TL;DR: Next time you need rapid dry eye relief, try a minute or two of refreshing cold on your eyes and feel the tears start flowing! Special “TRPM8” channels in your eyes are activated by cold sensations, and directly stimulate the lacrimal gland to produce natural tears.
Imagine it’s around 2pm, Wednesday afternoon (for some of you right now, maybe it is!). You’ve been at your desk all day, sending emails, writing reports, or in several consecutive hours of virtual meetings. The latter one especially can be tricky, because you more or less have to stay planted at your desk, eyes fixed on your monitor.
Before long, you start to feel that itchy, stinging feeling in your eyes. Like you want to rub them, but even that doesn’t produce much relief.
Or maybe you’re rubbing the back of your neck, feeling some tightness or strain there. That, of course, could be feeding into that headache you’ve been fighting all afternoon.
You squeeze your eyes closed to try to get some relief, and maybe get a soothing tear or two as a reward for your efforts.
What I am describing here is digital eye strain. Digital eye strain is exactly this suite of symptoms that many of us have experienced, and can even kick in after only 2 hours using digital devices.
If you’re someone obligated to use devices for much of the day, you have likely experienced some combination of these symptoms before. The answer for many people is a classic “quick fix”: hydrating eye drops.

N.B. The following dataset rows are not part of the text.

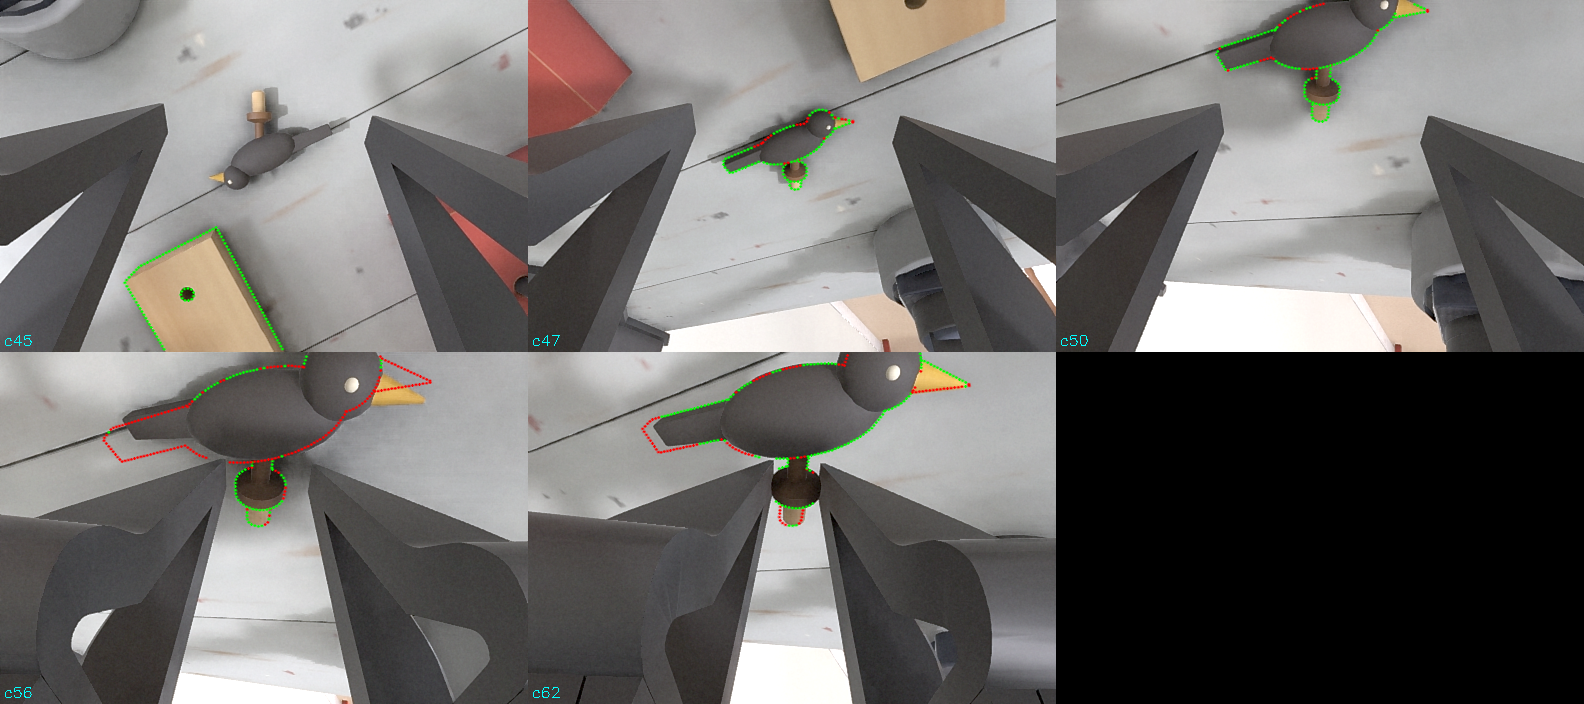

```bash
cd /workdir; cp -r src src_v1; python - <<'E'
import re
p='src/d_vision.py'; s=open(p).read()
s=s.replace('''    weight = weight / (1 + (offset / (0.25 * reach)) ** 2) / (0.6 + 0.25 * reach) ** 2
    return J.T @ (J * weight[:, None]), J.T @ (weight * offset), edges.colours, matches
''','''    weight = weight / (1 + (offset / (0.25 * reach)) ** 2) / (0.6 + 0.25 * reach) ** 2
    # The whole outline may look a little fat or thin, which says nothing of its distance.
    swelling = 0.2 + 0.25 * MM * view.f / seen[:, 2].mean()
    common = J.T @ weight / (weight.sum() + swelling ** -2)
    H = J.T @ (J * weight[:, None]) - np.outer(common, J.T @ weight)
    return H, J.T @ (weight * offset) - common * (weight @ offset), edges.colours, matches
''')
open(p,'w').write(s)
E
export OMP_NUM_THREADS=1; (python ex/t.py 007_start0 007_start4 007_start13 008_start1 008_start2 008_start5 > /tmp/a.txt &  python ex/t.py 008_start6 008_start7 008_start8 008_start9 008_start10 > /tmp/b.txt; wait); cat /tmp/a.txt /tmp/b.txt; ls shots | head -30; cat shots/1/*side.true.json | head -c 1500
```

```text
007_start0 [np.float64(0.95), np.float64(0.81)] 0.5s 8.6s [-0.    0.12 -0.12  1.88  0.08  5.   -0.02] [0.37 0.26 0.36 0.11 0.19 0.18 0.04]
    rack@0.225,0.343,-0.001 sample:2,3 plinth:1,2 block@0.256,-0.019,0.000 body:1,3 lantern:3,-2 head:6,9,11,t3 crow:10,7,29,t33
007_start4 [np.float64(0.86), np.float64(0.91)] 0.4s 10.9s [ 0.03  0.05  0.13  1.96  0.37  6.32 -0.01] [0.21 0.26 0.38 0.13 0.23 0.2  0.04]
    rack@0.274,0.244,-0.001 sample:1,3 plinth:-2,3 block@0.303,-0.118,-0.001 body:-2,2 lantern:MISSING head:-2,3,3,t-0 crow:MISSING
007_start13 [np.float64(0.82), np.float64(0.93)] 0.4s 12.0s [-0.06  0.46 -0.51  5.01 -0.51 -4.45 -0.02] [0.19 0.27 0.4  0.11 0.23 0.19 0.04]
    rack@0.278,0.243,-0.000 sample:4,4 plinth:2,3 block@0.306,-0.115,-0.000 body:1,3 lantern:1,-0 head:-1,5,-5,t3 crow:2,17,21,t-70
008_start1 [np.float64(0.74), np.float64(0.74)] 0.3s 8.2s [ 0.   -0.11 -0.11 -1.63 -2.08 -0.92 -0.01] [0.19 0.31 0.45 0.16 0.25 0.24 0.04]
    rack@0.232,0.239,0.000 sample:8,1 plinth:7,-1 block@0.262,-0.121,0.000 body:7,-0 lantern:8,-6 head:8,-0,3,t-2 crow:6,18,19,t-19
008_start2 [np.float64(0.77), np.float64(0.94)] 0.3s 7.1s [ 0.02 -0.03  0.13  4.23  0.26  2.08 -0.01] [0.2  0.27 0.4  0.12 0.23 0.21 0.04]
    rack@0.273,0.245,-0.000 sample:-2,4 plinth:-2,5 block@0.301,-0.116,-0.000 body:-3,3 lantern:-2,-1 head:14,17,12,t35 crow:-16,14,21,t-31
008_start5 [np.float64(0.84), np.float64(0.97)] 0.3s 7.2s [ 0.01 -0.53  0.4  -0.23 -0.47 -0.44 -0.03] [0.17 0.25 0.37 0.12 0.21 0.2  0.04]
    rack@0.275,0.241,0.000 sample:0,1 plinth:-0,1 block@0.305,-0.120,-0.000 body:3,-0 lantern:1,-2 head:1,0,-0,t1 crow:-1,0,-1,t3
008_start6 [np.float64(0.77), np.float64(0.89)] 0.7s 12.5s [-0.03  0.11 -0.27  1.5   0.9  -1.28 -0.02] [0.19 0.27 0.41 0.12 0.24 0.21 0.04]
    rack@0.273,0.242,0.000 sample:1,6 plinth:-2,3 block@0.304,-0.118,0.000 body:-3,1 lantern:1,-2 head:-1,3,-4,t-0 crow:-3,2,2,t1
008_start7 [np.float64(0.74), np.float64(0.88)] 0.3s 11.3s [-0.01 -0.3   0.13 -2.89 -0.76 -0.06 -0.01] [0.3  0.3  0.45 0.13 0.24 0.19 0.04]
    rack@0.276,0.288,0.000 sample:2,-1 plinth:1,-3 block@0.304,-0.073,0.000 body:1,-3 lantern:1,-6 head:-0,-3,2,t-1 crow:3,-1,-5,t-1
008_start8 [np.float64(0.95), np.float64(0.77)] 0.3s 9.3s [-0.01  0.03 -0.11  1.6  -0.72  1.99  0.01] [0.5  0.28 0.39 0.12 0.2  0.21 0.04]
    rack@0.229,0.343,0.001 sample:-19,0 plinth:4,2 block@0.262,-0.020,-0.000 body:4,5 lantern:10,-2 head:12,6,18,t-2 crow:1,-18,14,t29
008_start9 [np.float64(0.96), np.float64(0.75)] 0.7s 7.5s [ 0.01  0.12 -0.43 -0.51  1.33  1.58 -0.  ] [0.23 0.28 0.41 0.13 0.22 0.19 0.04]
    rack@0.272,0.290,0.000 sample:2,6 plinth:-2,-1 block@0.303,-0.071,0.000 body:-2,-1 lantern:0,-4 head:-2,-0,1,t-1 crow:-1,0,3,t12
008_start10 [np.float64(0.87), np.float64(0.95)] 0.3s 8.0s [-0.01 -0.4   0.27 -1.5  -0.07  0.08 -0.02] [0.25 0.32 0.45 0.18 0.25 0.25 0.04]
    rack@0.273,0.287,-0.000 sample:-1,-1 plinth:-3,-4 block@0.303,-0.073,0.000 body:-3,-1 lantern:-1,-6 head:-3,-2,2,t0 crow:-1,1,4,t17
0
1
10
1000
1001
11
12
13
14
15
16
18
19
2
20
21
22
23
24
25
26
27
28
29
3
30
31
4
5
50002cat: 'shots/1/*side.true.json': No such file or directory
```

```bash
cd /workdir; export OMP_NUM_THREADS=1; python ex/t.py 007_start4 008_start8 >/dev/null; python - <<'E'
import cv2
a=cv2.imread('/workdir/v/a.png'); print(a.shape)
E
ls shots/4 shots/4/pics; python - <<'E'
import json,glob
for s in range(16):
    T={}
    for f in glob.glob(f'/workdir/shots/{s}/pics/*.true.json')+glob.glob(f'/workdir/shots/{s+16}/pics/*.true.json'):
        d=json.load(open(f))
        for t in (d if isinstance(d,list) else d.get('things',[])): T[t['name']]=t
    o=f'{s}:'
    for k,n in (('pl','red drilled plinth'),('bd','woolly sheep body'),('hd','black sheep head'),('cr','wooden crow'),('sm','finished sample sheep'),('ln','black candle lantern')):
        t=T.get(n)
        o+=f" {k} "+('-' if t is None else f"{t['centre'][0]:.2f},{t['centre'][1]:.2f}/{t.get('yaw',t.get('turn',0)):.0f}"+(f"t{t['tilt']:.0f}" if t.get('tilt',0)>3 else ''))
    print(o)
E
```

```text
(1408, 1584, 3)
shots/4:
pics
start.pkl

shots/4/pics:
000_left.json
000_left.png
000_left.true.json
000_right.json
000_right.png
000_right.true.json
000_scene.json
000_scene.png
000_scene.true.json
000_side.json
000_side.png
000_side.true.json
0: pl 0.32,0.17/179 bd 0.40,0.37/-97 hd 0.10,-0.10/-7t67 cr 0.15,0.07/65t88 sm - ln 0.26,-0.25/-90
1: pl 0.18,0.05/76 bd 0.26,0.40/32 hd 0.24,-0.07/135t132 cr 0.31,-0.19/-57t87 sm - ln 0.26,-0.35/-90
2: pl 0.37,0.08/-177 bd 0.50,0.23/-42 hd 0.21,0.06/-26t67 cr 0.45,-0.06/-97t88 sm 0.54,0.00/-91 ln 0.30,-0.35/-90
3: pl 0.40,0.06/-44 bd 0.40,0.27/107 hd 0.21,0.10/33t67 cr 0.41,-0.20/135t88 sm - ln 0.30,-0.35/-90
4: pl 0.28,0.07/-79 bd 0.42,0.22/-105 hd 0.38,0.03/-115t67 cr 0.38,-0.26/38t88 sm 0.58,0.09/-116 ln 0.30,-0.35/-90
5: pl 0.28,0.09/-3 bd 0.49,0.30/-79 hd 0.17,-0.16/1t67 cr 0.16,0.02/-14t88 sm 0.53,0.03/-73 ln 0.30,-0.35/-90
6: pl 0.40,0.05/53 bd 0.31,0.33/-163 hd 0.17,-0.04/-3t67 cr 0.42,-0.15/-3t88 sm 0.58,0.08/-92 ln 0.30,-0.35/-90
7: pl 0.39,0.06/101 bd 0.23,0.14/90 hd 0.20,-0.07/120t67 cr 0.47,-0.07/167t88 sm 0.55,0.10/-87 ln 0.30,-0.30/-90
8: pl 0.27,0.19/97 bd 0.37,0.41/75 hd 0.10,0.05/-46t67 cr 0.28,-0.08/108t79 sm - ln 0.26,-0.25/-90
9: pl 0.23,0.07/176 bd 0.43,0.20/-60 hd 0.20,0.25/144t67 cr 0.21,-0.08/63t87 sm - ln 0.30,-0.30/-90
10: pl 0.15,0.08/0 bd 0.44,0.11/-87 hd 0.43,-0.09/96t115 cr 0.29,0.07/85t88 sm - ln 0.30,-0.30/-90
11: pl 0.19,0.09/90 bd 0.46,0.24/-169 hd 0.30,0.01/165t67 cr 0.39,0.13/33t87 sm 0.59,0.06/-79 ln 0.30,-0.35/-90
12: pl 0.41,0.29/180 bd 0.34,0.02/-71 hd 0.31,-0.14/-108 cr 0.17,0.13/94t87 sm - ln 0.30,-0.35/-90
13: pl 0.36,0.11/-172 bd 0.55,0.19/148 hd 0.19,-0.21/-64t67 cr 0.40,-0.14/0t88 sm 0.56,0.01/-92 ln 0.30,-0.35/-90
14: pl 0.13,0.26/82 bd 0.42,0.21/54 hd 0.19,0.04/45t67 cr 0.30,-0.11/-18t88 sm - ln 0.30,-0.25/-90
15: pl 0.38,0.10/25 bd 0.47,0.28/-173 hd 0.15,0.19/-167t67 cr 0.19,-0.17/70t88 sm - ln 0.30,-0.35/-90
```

What we’re craving is that moisture, that feeling of soothing relief. But especially in recent years, we’ve become more aware of a natural pathway that evolved to respond to this type of irritation.
Specialized Cold Sensors
Transient receptor potential melastatin 8 (for your and my sake, let’s just refer to these in their abbreviated form as TRPM8) channels exist on your eyes.
There are several important roles served by TRPM8. Firstly, the pathway I mentioned above relies on TRPM8 channels to detect eye surface “dryness.” Their other role is complementary: TRPM8 channels can directly stimulate the lacrimal gland to secrete tears.
In practical terms, imagine it’s a blustery October afternoon. You’re waiting for a friend outside, and are in the unfortunate circumstance of staring into the wind. Your eyes notice right away – that wind rapidly evaporates the moisture on the surface of your eye, and you’ll likely start to blink to compensate.
But if you were to persist through this and, for whatever reason continue to stare unblinking into the wind, your eyes would start to water. It might seem peculiar at first, but it’s a natural adaptation to that evaporative cooling, to protect your eyes by producing tears.
These are the two key roles of TRPM8 channels working together. The eye feels too cool, because tears have started evaporating away, meaning your eyes must be dry. TRPM8 channels activate automatically in response to this, and directly stimulate tear production from the lacrimal gland.
So what am I saying here, that if your eyes feel dry, you should turn the oscillating fan up to max and have a good, hard look at it? Of course not. Instead, you could “shortcut” the system by activating those TRPM8 channels directly: With cold.
A Rapid Shortcut For More Tears
You see, TRPM8 channels respond to cooling sensations, whether from actual environmental thermal changes, or from certain chemicals.
Menthol, for example, with that cool, refreshing sensation you can imagine so easily, activates TRPM8 receptors. While that could, at least in principle, produce more tears, certain contraindications of menthol vapours (eye irritation, discomfort, and potentially damaging effects in patients with dry eyes) limit its usefulness.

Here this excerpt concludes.